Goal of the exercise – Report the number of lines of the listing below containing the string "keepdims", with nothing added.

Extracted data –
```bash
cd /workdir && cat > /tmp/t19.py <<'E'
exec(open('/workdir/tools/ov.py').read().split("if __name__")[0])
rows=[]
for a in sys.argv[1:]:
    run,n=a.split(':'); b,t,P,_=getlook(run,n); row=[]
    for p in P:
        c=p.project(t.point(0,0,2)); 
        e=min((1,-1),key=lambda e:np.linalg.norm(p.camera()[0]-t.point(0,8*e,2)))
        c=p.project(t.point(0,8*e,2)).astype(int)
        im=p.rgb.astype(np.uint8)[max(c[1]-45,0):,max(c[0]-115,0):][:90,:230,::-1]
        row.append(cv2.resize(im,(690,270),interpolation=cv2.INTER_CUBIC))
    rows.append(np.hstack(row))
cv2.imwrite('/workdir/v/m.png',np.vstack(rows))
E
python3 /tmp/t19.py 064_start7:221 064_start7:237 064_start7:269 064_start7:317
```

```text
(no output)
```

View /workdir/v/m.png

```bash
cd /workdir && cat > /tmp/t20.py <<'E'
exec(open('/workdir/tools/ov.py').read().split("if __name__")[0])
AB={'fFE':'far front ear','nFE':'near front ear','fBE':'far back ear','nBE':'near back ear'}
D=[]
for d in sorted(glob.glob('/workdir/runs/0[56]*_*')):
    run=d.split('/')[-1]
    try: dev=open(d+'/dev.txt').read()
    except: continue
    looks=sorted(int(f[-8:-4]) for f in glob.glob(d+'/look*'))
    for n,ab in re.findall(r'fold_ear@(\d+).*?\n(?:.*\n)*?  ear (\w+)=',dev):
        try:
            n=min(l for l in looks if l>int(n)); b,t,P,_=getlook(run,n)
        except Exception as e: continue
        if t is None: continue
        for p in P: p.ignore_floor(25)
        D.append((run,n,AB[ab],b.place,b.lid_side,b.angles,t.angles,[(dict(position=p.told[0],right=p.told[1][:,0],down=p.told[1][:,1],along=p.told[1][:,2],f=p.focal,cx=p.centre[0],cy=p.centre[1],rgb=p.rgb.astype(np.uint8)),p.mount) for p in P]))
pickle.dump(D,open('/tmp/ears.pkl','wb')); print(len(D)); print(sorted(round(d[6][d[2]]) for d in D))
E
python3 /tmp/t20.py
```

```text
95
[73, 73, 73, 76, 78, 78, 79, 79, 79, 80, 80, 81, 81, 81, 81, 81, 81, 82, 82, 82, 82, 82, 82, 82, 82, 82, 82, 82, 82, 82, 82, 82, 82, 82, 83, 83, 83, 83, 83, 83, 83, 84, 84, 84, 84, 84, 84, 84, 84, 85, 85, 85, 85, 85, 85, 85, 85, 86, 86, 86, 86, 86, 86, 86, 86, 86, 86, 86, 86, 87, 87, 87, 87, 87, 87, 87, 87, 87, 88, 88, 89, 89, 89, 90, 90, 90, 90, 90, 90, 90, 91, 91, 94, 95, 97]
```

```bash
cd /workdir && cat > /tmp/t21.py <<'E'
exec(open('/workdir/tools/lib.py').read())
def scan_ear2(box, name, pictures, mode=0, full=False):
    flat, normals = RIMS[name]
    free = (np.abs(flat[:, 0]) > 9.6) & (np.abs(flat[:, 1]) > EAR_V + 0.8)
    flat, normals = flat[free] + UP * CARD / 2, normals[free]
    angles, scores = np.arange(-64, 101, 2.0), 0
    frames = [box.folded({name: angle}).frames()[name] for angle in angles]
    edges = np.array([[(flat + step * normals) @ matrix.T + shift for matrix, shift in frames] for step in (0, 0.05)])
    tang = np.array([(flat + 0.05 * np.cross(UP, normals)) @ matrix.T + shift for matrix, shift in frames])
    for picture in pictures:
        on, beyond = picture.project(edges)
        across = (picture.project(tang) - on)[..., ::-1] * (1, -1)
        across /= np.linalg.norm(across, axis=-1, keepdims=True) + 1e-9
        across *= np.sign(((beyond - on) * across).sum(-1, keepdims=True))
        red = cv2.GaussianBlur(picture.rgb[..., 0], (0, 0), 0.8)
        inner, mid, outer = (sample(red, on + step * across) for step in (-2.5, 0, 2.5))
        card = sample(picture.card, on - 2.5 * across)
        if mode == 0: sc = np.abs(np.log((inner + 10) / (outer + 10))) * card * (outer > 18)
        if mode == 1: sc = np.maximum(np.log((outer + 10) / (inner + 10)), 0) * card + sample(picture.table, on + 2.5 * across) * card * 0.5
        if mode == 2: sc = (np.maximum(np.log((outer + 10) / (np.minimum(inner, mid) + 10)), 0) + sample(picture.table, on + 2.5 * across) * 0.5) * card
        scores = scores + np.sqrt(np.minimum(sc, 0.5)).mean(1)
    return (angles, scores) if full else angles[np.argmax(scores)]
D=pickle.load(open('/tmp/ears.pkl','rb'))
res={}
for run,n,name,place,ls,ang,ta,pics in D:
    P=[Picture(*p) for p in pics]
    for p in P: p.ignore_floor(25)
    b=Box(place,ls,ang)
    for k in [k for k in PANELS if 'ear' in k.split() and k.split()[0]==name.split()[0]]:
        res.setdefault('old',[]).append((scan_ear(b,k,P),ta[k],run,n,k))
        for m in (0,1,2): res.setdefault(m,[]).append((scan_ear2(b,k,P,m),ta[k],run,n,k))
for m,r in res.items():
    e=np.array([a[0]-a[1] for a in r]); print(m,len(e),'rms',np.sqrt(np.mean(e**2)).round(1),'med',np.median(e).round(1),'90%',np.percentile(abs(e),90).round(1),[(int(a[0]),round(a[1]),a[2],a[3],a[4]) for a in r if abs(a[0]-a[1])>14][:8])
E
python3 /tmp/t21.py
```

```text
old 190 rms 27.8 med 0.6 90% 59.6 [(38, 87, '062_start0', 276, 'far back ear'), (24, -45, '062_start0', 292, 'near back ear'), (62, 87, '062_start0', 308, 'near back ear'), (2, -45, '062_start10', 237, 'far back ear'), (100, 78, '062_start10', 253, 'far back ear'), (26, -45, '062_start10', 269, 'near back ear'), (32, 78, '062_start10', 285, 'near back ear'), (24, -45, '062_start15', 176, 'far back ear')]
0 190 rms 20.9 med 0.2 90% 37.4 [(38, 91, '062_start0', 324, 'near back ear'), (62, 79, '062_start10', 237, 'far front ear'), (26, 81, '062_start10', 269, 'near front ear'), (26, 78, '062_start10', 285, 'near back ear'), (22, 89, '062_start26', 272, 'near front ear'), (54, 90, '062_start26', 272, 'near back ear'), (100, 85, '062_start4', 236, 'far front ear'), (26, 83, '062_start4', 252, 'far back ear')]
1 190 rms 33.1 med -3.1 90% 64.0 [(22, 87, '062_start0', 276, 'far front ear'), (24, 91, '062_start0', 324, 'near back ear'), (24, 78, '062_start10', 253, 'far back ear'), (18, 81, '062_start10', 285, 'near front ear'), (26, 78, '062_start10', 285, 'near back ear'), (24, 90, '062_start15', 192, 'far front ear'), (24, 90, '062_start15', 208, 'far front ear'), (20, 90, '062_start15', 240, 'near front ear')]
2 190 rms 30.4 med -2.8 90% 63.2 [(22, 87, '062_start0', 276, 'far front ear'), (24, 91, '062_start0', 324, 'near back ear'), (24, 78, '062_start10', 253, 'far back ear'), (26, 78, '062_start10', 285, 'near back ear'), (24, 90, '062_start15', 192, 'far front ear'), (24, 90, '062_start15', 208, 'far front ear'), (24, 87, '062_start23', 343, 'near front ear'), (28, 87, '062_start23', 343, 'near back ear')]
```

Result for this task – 2